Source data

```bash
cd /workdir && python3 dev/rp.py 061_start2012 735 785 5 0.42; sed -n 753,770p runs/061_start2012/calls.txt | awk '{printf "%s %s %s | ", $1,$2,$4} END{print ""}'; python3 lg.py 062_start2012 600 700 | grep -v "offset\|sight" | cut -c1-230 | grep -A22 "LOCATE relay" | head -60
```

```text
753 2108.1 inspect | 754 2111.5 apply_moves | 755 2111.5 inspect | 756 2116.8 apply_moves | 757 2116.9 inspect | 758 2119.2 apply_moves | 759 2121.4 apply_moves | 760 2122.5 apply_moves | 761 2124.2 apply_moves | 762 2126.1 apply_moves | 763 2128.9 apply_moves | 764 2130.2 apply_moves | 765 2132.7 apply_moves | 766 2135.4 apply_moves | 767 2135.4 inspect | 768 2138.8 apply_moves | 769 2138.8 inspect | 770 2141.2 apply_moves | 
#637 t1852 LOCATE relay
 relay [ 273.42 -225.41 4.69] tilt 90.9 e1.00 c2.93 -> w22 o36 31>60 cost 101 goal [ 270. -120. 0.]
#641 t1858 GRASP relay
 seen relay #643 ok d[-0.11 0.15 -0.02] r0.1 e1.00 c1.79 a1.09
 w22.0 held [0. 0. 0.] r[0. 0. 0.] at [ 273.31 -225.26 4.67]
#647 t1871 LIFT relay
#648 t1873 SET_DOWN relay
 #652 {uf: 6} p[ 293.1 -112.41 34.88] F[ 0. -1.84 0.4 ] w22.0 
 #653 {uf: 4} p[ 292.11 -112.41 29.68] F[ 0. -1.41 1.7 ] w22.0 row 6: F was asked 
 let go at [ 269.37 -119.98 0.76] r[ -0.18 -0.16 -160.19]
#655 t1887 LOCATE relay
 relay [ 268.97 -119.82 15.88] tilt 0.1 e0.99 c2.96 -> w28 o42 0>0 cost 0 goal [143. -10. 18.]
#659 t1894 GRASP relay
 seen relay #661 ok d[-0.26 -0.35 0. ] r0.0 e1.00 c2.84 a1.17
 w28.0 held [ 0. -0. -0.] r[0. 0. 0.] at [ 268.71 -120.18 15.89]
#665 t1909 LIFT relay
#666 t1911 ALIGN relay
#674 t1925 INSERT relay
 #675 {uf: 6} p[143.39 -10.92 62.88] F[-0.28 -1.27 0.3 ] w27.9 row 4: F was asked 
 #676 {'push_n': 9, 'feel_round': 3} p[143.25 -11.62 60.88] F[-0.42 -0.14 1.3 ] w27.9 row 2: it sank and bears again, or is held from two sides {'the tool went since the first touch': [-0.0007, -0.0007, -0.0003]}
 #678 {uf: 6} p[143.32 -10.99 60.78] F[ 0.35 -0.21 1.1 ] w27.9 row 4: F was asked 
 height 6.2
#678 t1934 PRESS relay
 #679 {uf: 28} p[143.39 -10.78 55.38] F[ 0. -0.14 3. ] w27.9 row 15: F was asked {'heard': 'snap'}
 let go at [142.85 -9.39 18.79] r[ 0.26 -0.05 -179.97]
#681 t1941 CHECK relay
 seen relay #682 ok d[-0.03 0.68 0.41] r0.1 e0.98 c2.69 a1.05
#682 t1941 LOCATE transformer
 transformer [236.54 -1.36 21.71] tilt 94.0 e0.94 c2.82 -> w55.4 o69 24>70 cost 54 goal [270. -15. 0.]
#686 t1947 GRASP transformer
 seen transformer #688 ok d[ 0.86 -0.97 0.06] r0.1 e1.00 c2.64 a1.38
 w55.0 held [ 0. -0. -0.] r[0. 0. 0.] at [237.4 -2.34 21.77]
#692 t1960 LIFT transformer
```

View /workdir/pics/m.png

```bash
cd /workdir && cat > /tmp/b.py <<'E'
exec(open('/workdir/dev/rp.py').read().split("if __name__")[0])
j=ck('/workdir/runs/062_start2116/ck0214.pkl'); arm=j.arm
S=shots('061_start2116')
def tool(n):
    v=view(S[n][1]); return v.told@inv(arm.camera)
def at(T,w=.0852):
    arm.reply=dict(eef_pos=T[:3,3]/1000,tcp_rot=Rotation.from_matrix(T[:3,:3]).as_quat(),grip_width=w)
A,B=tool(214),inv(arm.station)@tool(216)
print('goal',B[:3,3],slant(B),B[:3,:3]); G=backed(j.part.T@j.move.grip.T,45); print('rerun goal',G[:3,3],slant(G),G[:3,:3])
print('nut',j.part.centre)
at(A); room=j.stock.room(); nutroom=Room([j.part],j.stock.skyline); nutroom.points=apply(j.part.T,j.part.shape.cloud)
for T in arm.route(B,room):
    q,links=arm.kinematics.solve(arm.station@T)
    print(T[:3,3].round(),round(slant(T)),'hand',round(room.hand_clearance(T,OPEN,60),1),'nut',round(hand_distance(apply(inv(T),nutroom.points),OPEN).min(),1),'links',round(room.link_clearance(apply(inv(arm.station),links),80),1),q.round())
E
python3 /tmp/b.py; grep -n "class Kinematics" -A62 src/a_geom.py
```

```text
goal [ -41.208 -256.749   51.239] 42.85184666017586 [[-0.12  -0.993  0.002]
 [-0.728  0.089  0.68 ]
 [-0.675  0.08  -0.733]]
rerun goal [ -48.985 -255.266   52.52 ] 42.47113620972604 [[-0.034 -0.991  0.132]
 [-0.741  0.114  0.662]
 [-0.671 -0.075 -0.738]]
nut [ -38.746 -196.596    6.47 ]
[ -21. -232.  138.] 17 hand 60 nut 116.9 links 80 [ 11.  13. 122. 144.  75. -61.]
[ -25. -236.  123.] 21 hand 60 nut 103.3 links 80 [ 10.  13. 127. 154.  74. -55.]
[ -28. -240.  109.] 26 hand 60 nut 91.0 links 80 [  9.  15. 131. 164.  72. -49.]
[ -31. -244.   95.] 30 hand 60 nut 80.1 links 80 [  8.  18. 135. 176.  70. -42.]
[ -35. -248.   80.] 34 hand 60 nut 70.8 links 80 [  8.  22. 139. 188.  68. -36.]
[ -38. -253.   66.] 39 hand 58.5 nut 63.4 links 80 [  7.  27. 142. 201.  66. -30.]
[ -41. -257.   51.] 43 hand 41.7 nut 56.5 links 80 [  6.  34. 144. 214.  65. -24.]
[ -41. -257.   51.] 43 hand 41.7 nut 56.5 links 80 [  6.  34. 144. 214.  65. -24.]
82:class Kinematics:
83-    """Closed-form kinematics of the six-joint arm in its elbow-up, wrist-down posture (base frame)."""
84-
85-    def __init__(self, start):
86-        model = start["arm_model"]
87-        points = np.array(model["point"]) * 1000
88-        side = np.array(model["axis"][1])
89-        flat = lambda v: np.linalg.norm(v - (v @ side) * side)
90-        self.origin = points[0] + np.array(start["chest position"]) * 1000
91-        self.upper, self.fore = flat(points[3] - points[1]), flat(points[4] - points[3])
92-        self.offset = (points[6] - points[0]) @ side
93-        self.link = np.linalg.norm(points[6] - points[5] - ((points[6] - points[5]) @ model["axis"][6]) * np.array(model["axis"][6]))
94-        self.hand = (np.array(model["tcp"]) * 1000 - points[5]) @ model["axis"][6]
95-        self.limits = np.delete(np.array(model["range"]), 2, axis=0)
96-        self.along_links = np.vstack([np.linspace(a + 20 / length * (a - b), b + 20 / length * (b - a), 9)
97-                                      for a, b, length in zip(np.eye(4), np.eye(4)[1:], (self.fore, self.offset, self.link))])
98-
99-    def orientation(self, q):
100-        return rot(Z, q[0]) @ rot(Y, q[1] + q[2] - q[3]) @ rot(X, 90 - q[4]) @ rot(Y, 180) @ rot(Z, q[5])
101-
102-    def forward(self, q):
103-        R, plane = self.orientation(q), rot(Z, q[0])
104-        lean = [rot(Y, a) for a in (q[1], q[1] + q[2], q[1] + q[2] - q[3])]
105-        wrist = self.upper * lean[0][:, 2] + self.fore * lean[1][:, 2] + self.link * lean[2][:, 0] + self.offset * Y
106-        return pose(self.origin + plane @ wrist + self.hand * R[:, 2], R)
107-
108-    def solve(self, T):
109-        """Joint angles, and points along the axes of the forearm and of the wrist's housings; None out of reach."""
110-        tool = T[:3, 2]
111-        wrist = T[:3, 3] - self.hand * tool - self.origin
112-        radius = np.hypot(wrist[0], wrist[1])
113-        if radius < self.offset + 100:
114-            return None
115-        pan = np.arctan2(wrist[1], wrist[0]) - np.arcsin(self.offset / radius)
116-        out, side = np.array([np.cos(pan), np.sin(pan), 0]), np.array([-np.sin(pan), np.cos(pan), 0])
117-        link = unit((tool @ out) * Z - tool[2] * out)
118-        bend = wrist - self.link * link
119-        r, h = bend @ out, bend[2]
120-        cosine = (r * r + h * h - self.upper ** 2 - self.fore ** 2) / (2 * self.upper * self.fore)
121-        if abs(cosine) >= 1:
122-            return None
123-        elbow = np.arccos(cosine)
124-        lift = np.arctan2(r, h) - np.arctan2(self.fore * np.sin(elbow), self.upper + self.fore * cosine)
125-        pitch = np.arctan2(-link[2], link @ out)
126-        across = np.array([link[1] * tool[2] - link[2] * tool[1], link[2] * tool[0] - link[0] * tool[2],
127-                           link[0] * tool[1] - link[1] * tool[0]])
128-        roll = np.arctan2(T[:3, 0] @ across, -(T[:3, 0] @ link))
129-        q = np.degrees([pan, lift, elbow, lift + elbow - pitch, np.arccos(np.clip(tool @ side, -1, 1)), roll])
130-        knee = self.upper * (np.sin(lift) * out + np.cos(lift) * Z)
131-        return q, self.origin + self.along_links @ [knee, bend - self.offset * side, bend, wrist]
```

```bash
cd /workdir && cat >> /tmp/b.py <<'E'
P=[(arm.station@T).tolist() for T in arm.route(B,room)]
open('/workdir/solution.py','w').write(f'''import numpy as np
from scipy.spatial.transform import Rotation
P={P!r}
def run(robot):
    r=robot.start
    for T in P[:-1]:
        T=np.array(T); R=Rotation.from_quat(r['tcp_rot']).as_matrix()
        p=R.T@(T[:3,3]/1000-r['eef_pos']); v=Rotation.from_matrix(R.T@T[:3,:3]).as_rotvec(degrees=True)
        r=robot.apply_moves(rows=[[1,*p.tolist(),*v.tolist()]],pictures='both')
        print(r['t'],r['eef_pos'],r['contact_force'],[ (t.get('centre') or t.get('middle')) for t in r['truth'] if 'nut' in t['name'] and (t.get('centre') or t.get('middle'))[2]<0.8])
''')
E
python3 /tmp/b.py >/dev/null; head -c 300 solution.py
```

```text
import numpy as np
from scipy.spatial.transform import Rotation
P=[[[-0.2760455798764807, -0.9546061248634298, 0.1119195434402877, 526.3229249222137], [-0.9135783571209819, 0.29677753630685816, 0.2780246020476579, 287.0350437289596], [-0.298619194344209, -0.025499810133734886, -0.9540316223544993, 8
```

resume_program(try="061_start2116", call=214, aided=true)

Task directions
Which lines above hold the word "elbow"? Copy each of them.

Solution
83-    """Closed-form kinematics of the six-joint arm in its elbow-up, wrist-down posture (base frame)."""
123-        elbow = np.arccos(cosine)
124-        lift = np.arctan2(r, h) - np.arctan2(self.fore * np.sin(elbow), self.upper + self.fore * cosine)
129-        q = np.degrees([pan, lift, elbow, lift + elbow - pitch, np.arccos(np.clip(tool @ side, -1, 1)), roll])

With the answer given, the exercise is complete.